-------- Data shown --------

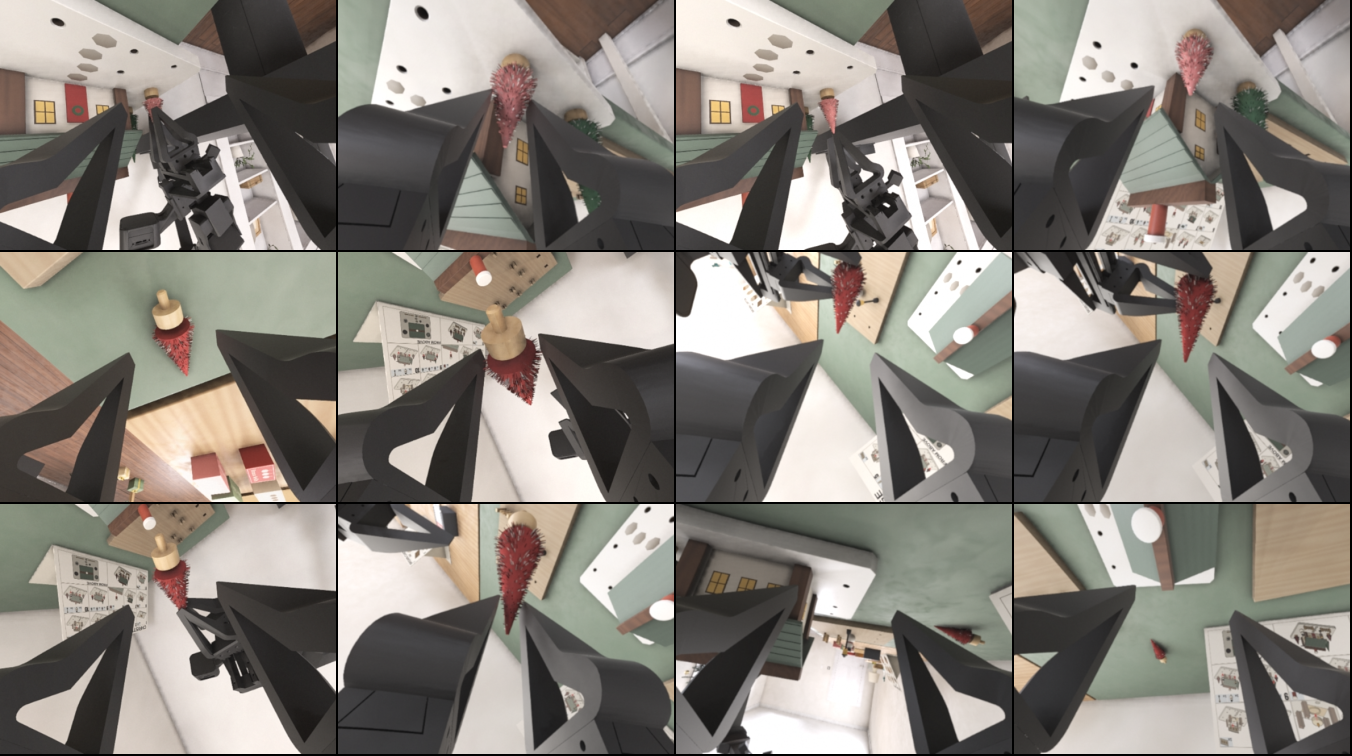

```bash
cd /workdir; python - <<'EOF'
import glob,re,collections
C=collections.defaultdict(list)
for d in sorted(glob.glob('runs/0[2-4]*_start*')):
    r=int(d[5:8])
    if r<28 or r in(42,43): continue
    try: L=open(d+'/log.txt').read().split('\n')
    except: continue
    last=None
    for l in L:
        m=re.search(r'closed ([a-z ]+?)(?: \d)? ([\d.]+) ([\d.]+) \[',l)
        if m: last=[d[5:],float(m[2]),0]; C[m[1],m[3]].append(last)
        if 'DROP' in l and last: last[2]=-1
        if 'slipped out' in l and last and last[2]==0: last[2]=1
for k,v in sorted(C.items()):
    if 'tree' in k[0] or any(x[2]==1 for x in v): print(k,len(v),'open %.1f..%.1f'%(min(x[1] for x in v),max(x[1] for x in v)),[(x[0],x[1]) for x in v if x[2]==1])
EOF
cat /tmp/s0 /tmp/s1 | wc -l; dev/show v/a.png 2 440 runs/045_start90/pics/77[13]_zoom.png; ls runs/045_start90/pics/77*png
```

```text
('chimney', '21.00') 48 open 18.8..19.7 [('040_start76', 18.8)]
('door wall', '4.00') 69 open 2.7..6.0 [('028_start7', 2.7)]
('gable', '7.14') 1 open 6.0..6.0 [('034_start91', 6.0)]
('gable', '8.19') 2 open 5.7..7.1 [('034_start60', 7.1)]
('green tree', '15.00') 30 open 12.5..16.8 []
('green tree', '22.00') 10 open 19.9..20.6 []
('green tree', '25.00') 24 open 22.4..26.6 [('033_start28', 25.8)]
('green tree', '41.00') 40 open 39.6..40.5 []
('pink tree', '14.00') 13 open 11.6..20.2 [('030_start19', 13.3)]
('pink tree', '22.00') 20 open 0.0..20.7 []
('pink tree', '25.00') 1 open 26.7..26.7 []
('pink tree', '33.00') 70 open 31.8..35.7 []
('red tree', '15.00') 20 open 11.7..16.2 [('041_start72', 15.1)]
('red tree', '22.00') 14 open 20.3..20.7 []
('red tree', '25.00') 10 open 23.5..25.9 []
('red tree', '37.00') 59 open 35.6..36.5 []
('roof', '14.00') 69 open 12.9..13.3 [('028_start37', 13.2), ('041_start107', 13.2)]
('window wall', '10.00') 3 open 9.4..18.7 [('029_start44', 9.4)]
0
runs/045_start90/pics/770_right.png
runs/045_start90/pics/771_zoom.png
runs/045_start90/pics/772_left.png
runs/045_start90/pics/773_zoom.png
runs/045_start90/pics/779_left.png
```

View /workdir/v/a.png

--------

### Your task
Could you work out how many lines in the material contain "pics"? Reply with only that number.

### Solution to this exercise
6